43 お別れ①
レストランでデーヴィド様と一緒にいらっしゃった女性は、王弟の末娘であるヴィクトリア様だとアンヌが教えてくれた。彼女は社交も積極的にこなし、とても顔が広いので色んなことを知っている。
ヴィクトリア様は私の二つ年上の二十歳だそうだ。歳の近い友好国の王子がいらっしゃらなかったため、婚約者が決まらず本人の希望で長期留学されていたそうだ。
美しい黒髪はウェーブがかかっており、大きな目と長いまつ毛、背は小さいのに優雅で可愛らしい魅力的な女性だった。とても二人はお似合いに見えた。
でも、振られてもいいから……自分の気持ちを伝えよう。
私はデーヴィド様に『週末、貴方の一日を私にいただけませんか?最後にお話したいことがあります』と手紙を書いた。返事がくるかはわからないが。
デーヴィド様にお会いする前に、ヘンリーさんにちゃんと自分の気持ちを伝えよう。
「ヘンリーさん、今日訓練が終わったら……お話したいことがあります」
その言葉を聞いて、彼は困ったような顔をした。
「ミシェルちゃんからの呼び出しとか、普段ならめちゃくちゃ嬉しいんだけど……なんか良い話じゃなさそうだよね」
私は何と言っていいのか、無言になってしまう。
「わかった。そんな顔しないで!笑って!終わったら門で待ってる」
ふっと笑顔になり頭をゴシゴシと撫でてくれる。
♢♢♢
訓練後、約束通りヘンリーさんは門で待っていた。何故か馬と一緒に立っている。
「あの……」
「これ俺の愛馬のアポロ、可愛いでしょ?でも俺以外には気性が荒いから気をつけて」
実は私は馬にも乗れるので、慣れている。アポロに近付き「初めまして」とよしよしと撫でたら、気持ちよさそうにしている。

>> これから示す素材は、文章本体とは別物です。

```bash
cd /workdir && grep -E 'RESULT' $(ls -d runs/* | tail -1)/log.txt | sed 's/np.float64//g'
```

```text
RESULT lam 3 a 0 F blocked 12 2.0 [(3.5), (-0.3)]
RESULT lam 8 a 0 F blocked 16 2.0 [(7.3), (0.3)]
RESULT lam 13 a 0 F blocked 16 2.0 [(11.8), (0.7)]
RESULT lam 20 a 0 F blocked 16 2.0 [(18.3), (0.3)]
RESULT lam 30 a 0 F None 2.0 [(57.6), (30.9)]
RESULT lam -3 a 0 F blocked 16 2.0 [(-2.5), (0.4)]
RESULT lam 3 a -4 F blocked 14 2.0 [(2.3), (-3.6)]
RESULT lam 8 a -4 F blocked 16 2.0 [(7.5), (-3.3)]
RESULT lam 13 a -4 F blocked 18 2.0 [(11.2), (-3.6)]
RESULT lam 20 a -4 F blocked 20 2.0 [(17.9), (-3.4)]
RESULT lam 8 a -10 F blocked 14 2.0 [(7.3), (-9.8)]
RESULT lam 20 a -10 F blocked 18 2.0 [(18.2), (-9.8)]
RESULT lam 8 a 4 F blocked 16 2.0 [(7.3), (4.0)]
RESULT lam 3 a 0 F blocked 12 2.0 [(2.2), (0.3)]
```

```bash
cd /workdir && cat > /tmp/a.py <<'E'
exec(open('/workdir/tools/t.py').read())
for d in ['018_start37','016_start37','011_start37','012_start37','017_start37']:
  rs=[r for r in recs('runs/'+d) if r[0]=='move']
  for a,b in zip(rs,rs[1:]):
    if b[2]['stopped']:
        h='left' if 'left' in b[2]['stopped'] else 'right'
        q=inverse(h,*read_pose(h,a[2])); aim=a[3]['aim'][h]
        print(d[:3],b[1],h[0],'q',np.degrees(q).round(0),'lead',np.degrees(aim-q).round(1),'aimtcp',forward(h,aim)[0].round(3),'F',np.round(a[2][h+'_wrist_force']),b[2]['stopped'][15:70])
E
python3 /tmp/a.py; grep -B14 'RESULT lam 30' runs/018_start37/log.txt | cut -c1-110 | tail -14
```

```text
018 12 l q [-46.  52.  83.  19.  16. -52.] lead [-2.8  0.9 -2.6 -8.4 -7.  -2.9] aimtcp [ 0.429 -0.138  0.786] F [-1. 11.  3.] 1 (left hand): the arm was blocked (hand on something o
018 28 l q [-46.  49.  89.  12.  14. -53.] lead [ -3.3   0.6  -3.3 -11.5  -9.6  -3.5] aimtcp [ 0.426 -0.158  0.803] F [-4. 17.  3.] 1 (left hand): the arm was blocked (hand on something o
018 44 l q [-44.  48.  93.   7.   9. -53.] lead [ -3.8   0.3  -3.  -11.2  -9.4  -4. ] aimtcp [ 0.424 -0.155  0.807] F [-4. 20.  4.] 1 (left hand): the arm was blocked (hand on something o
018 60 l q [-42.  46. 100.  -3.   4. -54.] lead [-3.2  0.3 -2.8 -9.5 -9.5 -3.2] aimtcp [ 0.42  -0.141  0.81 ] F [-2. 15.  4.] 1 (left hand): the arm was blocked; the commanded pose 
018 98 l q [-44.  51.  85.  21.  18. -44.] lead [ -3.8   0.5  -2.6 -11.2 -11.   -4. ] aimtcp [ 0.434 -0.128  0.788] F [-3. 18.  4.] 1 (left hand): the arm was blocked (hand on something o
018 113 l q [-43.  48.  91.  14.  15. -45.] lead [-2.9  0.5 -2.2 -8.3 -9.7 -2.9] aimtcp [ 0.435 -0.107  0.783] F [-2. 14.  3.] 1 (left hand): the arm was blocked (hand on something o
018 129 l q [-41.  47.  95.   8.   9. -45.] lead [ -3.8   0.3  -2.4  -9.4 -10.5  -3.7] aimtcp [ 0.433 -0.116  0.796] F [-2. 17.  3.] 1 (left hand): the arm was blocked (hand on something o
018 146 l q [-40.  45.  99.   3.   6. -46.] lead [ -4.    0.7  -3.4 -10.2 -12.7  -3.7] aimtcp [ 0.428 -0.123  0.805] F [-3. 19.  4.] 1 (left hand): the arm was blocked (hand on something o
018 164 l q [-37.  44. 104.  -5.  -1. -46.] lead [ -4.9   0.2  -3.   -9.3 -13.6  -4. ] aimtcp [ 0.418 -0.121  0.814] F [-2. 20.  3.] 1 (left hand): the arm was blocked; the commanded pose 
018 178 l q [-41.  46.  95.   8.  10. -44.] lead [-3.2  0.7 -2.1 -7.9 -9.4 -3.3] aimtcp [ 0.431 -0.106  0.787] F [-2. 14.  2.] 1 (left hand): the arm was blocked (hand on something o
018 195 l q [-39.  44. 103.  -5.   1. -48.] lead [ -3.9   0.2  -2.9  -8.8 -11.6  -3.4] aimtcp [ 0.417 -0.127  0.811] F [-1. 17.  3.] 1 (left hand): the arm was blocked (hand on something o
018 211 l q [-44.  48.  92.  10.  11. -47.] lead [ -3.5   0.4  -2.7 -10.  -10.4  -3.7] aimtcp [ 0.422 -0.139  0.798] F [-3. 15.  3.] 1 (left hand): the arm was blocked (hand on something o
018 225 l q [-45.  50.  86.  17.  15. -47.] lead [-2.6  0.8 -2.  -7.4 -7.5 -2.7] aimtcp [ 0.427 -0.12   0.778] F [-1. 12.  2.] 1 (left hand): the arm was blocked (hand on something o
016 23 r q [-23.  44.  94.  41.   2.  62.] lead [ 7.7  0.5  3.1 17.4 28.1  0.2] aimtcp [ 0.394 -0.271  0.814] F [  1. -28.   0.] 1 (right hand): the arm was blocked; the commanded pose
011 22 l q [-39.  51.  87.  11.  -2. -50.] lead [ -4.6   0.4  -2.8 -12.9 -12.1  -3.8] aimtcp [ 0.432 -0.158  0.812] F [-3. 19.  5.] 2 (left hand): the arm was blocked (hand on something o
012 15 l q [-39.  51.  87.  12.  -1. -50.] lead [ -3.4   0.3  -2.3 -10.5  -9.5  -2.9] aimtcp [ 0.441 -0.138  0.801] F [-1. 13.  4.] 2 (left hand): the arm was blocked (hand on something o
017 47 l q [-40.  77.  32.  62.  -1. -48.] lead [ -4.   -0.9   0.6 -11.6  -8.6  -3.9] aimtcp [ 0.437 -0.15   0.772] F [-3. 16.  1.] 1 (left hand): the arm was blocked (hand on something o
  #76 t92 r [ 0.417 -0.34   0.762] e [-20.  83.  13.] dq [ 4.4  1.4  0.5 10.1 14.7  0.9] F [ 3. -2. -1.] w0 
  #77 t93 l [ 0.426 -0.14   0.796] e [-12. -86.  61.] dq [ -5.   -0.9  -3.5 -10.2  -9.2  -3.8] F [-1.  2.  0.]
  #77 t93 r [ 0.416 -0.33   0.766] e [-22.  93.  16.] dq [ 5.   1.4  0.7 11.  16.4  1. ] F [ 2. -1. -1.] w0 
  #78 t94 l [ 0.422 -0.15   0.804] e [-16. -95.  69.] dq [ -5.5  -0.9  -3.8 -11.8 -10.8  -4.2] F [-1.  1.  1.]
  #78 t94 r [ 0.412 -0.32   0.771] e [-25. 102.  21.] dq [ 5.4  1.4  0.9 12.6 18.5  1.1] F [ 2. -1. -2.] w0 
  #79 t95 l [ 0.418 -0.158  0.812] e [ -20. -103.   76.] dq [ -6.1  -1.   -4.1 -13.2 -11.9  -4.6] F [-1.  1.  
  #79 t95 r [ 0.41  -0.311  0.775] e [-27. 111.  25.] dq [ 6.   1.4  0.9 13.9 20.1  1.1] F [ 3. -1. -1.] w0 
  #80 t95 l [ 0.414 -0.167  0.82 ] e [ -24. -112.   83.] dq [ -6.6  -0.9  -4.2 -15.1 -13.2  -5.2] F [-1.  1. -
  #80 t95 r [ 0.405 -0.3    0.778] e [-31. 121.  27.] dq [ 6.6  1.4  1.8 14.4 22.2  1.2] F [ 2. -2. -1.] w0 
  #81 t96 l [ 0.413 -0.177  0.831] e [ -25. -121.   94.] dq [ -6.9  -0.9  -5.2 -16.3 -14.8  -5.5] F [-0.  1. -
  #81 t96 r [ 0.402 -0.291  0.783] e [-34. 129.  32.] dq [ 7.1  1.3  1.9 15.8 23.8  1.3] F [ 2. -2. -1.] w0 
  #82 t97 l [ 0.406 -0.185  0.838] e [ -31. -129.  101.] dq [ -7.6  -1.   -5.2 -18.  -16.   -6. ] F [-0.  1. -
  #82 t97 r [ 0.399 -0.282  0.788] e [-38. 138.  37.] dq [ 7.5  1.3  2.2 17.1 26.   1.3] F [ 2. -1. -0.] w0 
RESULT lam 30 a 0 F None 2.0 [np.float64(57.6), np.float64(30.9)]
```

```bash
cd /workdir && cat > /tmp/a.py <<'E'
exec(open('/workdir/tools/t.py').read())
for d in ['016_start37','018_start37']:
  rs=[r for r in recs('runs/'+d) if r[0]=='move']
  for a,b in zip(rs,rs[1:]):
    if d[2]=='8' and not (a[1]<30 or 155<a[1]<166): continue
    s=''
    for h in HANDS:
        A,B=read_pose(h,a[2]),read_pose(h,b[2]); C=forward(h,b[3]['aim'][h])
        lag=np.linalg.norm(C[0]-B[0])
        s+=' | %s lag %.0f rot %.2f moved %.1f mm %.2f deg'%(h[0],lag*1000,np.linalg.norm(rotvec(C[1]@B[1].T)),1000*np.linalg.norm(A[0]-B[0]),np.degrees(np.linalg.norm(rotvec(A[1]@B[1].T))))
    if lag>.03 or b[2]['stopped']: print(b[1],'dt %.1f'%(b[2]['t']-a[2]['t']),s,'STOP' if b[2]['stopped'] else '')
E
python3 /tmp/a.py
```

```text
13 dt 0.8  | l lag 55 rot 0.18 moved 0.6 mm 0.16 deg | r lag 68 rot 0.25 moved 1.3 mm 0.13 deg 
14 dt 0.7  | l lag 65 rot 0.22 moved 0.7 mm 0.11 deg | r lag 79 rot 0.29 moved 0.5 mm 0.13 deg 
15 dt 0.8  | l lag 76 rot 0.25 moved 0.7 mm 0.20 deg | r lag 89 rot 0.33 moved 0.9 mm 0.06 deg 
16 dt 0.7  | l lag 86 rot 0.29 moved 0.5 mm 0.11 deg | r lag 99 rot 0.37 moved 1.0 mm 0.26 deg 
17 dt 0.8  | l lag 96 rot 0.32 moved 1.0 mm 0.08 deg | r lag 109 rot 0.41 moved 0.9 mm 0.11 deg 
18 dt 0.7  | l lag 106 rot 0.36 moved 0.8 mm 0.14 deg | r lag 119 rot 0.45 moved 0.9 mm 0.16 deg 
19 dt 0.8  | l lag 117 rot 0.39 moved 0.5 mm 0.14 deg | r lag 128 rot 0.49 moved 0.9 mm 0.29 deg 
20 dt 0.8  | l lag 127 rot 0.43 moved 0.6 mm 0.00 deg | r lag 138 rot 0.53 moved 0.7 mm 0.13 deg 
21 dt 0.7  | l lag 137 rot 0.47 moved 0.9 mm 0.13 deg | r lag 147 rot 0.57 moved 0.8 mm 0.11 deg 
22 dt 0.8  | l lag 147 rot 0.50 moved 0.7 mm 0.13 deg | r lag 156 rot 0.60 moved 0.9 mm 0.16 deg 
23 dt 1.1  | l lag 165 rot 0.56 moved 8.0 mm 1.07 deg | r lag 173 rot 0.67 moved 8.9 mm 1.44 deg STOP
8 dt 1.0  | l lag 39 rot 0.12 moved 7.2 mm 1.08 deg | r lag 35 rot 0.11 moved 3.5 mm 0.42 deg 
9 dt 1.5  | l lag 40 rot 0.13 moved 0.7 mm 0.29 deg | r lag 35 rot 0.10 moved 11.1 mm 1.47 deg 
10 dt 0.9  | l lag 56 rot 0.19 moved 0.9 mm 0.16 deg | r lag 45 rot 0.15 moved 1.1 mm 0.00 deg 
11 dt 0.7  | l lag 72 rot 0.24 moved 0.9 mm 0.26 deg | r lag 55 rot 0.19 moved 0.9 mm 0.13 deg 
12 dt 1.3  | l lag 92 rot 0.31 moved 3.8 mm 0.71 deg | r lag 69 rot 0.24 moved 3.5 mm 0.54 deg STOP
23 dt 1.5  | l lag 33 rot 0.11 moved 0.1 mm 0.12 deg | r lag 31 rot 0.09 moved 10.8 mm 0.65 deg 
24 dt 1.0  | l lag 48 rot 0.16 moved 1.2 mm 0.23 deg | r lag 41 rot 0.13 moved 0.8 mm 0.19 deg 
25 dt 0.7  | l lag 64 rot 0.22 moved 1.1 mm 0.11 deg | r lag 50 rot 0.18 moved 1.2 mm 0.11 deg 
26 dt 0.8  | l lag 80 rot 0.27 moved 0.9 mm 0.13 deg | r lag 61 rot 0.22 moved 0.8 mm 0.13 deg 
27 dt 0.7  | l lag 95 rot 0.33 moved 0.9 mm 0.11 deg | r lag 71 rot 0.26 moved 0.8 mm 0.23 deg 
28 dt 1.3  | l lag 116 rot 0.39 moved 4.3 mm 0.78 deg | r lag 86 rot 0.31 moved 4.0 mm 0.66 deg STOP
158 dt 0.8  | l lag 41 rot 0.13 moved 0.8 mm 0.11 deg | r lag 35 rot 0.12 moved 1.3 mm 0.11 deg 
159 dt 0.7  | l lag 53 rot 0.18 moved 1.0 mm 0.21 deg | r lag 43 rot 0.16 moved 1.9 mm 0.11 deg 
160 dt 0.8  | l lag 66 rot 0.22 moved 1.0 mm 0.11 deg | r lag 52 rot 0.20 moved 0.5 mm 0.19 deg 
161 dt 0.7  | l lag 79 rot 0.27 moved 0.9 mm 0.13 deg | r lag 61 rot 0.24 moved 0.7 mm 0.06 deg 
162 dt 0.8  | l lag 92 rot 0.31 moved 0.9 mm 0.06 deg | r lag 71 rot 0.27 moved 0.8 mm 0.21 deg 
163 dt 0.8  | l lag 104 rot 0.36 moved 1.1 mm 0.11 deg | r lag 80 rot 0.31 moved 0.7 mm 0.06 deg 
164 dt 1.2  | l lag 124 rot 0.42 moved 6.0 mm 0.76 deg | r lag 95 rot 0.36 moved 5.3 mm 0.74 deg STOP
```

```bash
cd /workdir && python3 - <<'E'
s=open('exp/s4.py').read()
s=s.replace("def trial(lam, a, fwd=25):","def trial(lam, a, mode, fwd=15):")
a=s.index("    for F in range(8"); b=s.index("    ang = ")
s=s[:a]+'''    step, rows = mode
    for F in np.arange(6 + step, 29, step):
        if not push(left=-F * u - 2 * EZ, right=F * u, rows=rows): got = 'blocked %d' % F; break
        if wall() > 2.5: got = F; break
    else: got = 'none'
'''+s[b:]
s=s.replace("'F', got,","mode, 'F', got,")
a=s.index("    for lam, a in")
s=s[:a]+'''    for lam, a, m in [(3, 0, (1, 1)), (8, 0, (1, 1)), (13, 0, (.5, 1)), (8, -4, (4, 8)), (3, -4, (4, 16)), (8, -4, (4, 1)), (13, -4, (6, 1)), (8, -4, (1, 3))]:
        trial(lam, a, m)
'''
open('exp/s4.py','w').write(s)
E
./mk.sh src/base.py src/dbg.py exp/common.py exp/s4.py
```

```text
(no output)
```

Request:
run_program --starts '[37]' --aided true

「アポロも君を好きみたいで良かった。これで振り落とされることはない。俺、君に見せたいものがあるんだ。一緒に行こう」
そう言って、アポロに二人で乗って駆けていく。風を切って走るのは気持ちがいい。
連れてきてもらったそこは、とても美しい一面の花畑だった。
「綺麗……」
「でしょ?ミシェルちゃん元気なかったから、連れてきたかったんだ」
彼は元気付けようとしてくれたのか……相変わらずとても優しい。
木陰に座ろうと言われ、アポロを木に括り近くに二人で座った。
「さあ、ここには誰もいないよ。なんでも話して」
彼は明るい声でそう言った。
「私……デーヴィド様が好きです。だから、ヘンリーさんのお気持ちには応えられません」
彼は真剣な顔でじっと私を見つめている。
「……団長、別の女と見合いしてるの知ってる?」
「知っています」
「俺じゃだめなの?団長は家のために公爵家夫人に相応しい人を探す義務がある。その点俺は三男だし一緒になっても、君はなんのしがらみもなく自由だよ?」
「だめ……なんです。彼が他の女性と一緒にいると思うだけで、胸が苦しいんです」
私ははっきりとそう言った。
「じゃあ、逆に俺が他の女の子といても胸が苦しくないってこと?」
「……はい」
「はは……そっか。それは……俺に脈はないね。だって君を好きな俺は、君が団長と話しているだけで胸が張り裂けそうに痛くて、苦しいんだから」
ヘンリーさんは辛そうな顔で無理矢理笑っていた。